Her yıl toplanan Birleşmiş Milletler Genel Kurulu adeta sirk gibi bir görev görüyor. Tek ve önemli farkla. Sirklerde seyirciler bilet alır, yerlerine oturur, çeşitli hünerleri olan insanlar ve hayvanlar onlara eğlenceli bir zaman dilimi yaşatır. BM Genel Kurulunda ise kalabalık heyetler halinde ülke ekipleri gelir, bazı liderler diğerlerinden daha şanslıdır kürsüye çıkar, çeşitli temaslarda bulunur, kendini, iktidarının uyguladığı politikaları, dünya sorunlarıyla ilgili görüşlerini anlatır, onaylasa da onaylamasa da, istese de istemese de halk eve belki ekmek alma gücü kalmasa da o kalabalık heyetlerin seyahat, konaklama, hatta hediye paralarını bile kuzu gibi öder.

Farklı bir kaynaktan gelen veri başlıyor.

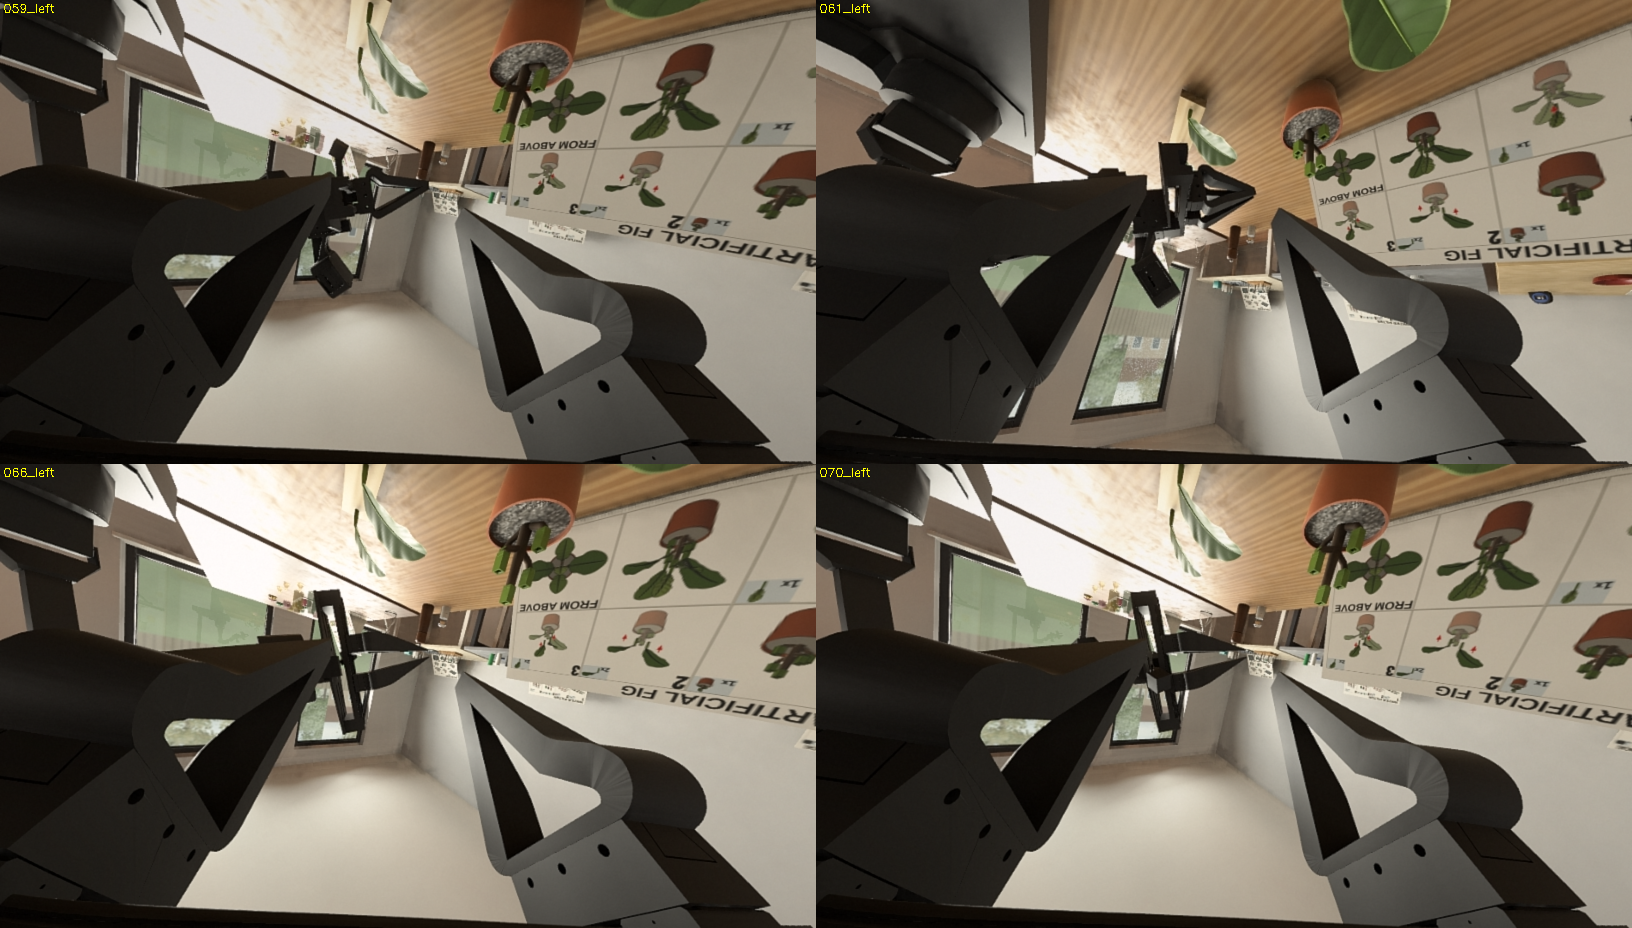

Kruşçev’in ayakkabı müdahalesi
Ama arada bir de olsa sirkleri aratmayan anlamlı ve güzel sahnelere de ev sahipliği yapar BM Genel Kurulu. Bunlardan en akla geleni 12 Ekim 1960’da yaşandı. O dönemim Sovyet Rusya lideri Nikita Kruşçev siyaset tarihine de geçen bir olaya imza attı. Maalesef BM’de bir daha böyle bir olay yaşanmadı. O günkü oturuma Kruşçev tüm kolonilere bağımsızlık verilmesi için bir önerge sunmuştu. SSCB’nin böyle bir öneride bulunacağı bilindiği için, ABD ve Batılı müttefikleri, Filipin delegesine 'kolonilerde gelişen hayat' konulu bir konuşma hazırlatmıştı. Kruşçev, Filipinler elçisinin konuyu sulandırdığını hissederek ilk önce kol saatini kürsüye vurarak söz alma girişiminde bulundu. Ancak olmadı. Sinirlenen Kruşçev bir anda ayağındaki ayakkabıyı çıkartarak ökçesiyle masaya vurmaya başladı. O tarihi fotoğrafı gözlerinizde canlandırın. Çıkan ses öylesine şiddetliydi ki, oturum başkanı elçinin konuşmasını keserek sözü Kruşçev’e vermek zorunda kaldı.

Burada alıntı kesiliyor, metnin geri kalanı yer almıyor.